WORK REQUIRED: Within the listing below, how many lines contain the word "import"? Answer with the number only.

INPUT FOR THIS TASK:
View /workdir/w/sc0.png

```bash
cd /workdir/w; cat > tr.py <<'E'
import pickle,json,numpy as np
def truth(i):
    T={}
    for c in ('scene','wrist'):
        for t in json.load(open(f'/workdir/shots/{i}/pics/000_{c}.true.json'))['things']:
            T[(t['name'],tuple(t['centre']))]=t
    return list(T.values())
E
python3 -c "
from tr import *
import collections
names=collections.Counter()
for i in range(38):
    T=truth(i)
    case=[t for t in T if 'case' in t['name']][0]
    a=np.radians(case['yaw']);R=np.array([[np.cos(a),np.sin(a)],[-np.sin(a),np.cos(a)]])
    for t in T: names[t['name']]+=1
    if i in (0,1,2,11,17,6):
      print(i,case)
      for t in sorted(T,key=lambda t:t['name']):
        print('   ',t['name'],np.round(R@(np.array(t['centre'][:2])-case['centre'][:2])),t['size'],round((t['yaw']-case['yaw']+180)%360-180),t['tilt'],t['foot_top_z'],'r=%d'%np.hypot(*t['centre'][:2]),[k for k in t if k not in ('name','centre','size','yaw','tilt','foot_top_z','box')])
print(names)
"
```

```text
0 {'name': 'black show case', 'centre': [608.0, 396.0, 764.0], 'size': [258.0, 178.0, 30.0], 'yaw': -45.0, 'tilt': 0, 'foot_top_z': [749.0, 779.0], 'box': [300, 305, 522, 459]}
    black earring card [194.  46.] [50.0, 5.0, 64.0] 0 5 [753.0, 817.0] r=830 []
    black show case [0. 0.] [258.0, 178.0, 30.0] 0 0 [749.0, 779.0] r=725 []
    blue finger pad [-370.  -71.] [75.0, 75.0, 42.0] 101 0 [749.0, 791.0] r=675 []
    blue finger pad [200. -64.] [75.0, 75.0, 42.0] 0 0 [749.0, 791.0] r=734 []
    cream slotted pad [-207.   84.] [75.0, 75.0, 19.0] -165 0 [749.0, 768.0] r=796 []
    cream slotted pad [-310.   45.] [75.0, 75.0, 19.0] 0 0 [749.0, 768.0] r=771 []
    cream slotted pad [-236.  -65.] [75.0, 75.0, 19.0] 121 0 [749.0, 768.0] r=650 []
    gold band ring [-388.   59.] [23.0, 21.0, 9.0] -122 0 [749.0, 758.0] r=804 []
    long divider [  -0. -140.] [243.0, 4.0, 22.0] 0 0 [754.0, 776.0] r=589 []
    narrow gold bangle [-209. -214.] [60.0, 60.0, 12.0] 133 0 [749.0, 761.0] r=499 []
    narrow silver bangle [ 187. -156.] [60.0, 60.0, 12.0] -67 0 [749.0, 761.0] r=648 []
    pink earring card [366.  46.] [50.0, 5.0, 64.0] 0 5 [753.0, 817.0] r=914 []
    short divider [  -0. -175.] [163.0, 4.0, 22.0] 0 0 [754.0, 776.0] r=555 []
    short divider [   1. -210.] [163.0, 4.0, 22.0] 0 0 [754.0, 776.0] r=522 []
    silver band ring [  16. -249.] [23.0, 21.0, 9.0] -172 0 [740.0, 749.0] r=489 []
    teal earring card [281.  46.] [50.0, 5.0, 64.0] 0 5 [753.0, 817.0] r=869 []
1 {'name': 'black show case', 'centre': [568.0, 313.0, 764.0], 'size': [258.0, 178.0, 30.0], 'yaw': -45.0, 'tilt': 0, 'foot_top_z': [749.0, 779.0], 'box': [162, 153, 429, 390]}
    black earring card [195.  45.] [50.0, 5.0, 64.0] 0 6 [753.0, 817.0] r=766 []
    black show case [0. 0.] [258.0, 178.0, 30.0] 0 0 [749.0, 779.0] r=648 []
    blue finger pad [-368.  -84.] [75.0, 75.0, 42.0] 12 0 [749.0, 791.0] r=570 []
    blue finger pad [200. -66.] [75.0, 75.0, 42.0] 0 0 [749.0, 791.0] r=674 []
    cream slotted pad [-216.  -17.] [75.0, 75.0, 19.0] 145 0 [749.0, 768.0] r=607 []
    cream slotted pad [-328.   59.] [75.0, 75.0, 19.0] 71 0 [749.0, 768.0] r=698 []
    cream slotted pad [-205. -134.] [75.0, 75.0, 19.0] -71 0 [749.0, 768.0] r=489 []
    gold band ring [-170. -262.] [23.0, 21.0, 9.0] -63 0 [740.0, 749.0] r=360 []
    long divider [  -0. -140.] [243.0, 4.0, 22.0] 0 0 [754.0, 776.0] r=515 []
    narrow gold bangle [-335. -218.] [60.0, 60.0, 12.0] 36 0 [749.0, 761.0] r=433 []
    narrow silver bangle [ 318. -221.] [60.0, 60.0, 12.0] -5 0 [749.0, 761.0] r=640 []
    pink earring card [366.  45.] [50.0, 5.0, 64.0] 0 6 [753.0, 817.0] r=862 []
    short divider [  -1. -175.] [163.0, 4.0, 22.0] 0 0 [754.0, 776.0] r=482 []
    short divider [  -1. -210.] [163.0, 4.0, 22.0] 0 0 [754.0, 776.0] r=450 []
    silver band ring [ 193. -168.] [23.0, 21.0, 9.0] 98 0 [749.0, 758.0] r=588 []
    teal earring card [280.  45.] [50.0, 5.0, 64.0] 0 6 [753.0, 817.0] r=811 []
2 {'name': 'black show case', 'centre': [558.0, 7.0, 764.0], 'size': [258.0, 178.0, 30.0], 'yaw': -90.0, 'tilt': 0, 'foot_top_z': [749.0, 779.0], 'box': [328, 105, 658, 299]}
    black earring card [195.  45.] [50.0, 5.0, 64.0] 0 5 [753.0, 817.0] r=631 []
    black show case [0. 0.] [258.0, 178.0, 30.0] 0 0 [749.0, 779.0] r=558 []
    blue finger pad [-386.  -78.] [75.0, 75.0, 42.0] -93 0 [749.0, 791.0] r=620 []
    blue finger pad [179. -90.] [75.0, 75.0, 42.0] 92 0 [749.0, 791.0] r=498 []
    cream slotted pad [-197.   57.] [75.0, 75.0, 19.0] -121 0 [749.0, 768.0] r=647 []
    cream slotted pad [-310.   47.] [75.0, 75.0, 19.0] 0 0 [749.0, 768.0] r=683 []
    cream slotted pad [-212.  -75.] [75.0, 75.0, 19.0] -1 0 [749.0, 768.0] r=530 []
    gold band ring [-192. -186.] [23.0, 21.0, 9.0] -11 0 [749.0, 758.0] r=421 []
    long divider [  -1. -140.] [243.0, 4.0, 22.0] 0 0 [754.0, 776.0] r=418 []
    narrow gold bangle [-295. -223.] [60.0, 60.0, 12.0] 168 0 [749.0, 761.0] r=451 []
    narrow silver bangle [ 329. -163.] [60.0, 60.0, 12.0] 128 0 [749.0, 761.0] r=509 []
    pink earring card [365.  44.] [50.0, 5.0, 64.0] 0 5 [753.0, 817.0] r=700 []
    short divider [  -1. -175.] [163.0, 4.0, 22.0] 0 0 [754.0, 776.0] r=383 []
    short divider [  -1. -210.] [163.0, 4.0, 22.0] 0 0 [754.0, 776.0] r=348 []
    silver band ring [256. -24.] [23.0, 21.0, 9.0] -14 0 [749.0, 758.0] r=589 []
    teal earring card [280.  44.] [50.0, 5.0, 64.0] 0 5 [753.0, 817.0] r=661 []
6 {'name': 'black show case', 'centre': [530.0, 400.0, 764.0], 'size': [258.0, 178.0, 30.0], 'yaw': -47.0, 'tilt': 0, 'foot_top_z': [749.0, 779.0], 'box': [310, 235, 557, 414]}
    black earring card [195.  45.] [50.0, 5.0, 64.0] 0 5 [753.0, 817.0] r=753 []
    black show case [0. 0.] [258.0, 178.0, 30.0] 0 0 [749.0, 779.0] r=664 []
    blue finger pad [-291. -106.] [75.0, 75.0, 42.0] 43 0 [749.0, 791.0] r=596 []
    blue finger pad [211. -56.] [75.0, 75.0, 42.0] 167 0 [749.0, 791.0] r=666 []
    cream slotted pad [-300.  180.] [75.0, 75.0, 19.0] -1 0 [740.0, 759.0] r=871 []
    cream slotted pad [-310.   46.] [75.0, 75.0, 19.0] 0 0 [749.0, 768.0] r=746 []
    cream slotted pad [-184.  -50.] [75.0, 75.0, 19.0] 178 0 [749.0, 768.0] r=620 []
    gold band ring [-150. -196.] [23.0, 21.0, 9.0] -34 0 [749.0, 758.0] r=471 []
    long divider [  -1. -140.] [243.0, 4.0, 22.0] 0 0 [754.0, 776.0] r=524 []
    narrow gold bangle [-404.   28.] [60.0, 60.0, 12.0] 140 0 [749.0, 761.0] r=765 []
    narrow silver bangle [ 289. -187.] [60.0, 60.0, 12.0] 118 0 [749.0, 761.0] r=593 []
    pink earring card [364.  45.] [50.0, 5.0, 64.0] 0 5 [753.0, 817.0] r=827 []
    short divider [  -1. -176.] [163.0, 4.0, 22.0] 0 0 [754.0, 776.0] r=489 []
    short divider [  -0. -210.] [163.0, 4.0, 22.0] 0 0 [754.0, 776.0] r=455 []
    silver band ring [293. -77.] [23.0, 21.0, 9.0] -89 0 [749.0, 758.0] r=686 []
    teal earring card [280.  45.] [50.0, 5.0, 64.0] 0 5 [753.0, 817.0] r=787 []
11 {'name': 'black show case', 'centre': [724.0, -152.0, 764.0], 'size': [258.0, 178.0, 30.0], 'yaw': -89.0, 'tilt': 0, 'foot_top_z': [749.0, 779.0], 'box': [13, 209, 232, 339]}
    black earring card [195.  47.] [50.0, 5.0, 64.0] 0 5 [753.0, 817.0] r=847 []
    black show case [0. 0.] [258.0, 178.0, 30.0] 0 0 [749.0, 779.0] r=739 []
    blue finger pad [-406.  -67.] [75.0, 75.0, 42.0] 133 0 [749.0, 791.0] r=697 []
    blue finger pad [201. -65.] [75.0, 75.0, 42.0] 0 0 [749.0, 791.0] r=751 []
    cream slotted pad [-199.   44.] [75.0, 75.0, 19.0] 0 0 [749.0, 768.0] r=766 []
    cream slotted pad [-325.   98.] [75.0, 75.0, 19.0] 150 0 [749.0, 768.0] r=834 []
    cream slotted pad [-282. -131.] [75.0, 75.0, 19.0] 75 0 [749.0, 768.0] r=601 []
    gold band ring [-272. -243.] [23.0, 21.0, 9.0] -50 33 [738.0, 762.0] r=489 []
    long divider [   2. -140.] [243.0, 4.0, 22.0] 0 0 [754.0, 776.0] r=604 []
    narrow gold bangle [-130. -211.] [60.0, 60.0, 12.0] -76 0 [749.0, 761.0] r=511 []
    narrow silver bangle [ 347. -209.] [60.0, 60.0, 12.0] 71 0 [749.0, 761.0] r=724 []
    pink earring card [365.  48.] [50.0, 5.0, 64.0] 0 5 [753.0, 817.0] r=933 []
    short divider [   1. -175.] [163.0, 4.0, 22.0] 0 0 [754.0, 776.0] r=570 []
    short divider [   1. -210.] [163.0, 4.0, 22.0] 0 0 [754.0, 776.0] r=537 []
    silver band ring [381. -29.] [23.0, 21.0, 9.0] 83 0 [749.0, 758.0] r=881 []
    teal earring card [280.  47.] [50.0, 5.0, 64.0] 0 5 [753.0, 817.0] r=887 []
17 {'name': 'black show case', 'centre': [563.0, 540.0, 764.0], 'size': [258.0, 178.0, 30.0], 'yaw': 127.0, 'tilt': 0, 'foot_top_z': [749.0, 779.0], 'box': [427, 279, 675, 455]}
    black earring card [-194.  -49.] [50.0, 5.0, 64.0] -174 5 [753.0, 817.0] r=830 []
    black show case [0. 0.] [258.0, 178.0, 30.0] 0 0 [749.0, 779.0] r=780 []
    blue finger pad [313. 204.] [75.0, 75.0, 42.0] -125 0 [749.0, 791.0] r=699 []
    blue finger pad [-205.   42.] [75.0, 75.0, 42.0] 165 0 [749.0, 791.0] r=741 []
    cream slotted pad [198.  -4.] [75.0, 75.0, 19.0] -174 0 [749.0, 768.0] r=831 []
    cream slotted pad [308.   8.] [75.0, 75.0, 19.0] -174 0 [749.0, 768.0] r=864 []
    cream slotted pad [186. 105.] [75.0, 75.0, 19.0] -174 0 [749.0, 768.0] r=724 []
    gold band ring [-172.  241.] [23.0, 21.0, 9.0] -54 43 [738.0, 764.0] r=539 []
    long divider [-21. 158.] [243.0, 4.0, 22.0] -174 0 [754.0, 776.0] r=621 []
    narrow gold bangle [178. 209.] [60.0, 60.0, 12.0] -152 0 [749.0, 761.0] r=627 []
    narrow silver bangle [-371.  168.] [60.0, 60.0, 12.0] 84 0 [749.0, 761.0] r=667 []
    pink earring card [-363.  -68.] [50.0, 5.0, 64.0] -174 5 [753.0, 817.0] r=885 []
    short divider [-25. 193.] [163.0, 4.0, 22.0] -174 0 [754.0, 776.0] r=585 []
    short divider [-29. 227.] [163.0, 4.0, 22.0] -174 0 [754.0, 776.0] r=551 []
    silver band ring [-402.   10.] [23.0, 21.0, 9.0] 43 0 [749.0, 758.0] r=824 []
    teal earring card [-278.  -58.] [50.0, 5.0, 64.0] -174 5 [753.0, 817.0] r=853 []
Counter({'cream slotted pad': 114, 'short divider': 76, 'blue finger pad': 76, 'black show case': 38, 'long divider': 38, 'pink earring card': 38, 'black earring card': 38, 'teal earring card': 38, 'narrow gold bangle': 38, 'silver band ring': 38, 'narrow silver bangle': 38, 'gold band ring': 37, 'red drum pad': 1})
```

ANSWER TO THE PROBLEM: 3